Verschillende soorten interventies of assistentie moeten van geval tot geval worden beoordeeld, maar wapenoverdrachten komen altijd met ernstige problemen. Het meest duidelijk is dat ze de outlaw states voorzien van tools die kunnen worden gebruikt voor onderdrukkende en agressieve doeleinden (naast eventuele legitieme defensieve doeleinden): andere soorten ondersteuning missen deze functie. Dan is er het probleem van "lekkage". Outlaw-staten kunnen wapens doorgeven aan derden, of niet in staat zijn om de veiligheid van de voorraden te garanderen. Het risico dat voorraden worden geplunderd, is vooral hoog in tijden van crisis.

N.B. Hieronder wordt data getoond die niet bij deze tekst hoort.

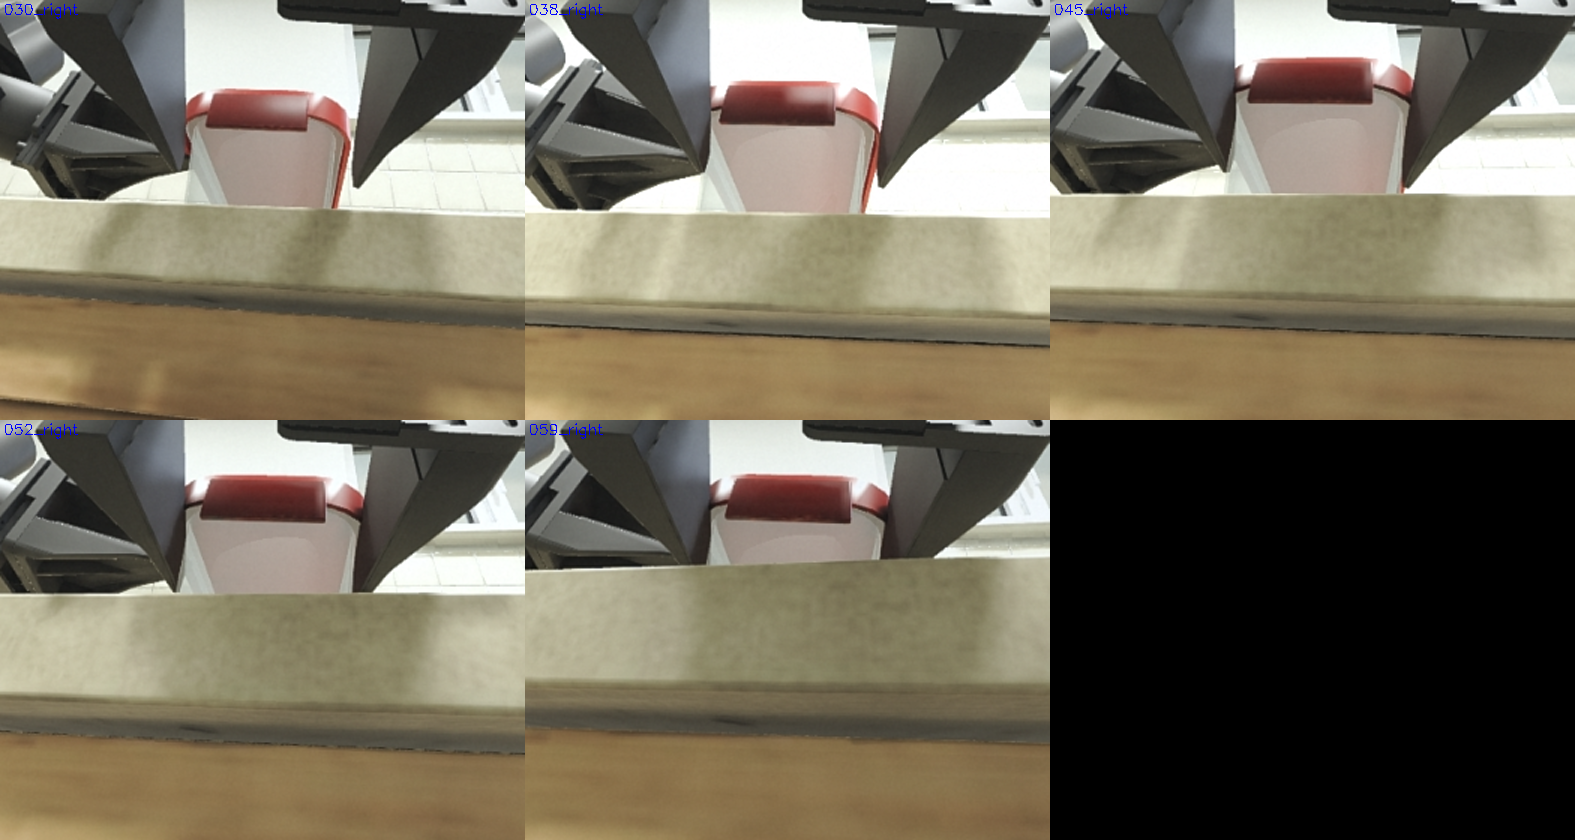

The ConversationKortom, het leveren van wapens aan outlaw-staten is moeilijk te rechtvaardigen, zelfs niet in de meest gunstige omstandigheden. Als democratische politici zich bekommeren om de ethische status van hun daden, en ernaar streven zichzelf te gedragen op een manier die voor anderen te rechtvaardigen is, dan moeten ze dit feit serieus nemen en een eind maken aan hun nonchalante, harteloze bevordering van handel met tirannen.

Over de auteur

James Christensen, docent politieke theorie, ministerie van Overheid, Universiteit van Essex

Dit artikel is oorspronkelijk gepubliceerd op The Conversation. Lees de originele artikel.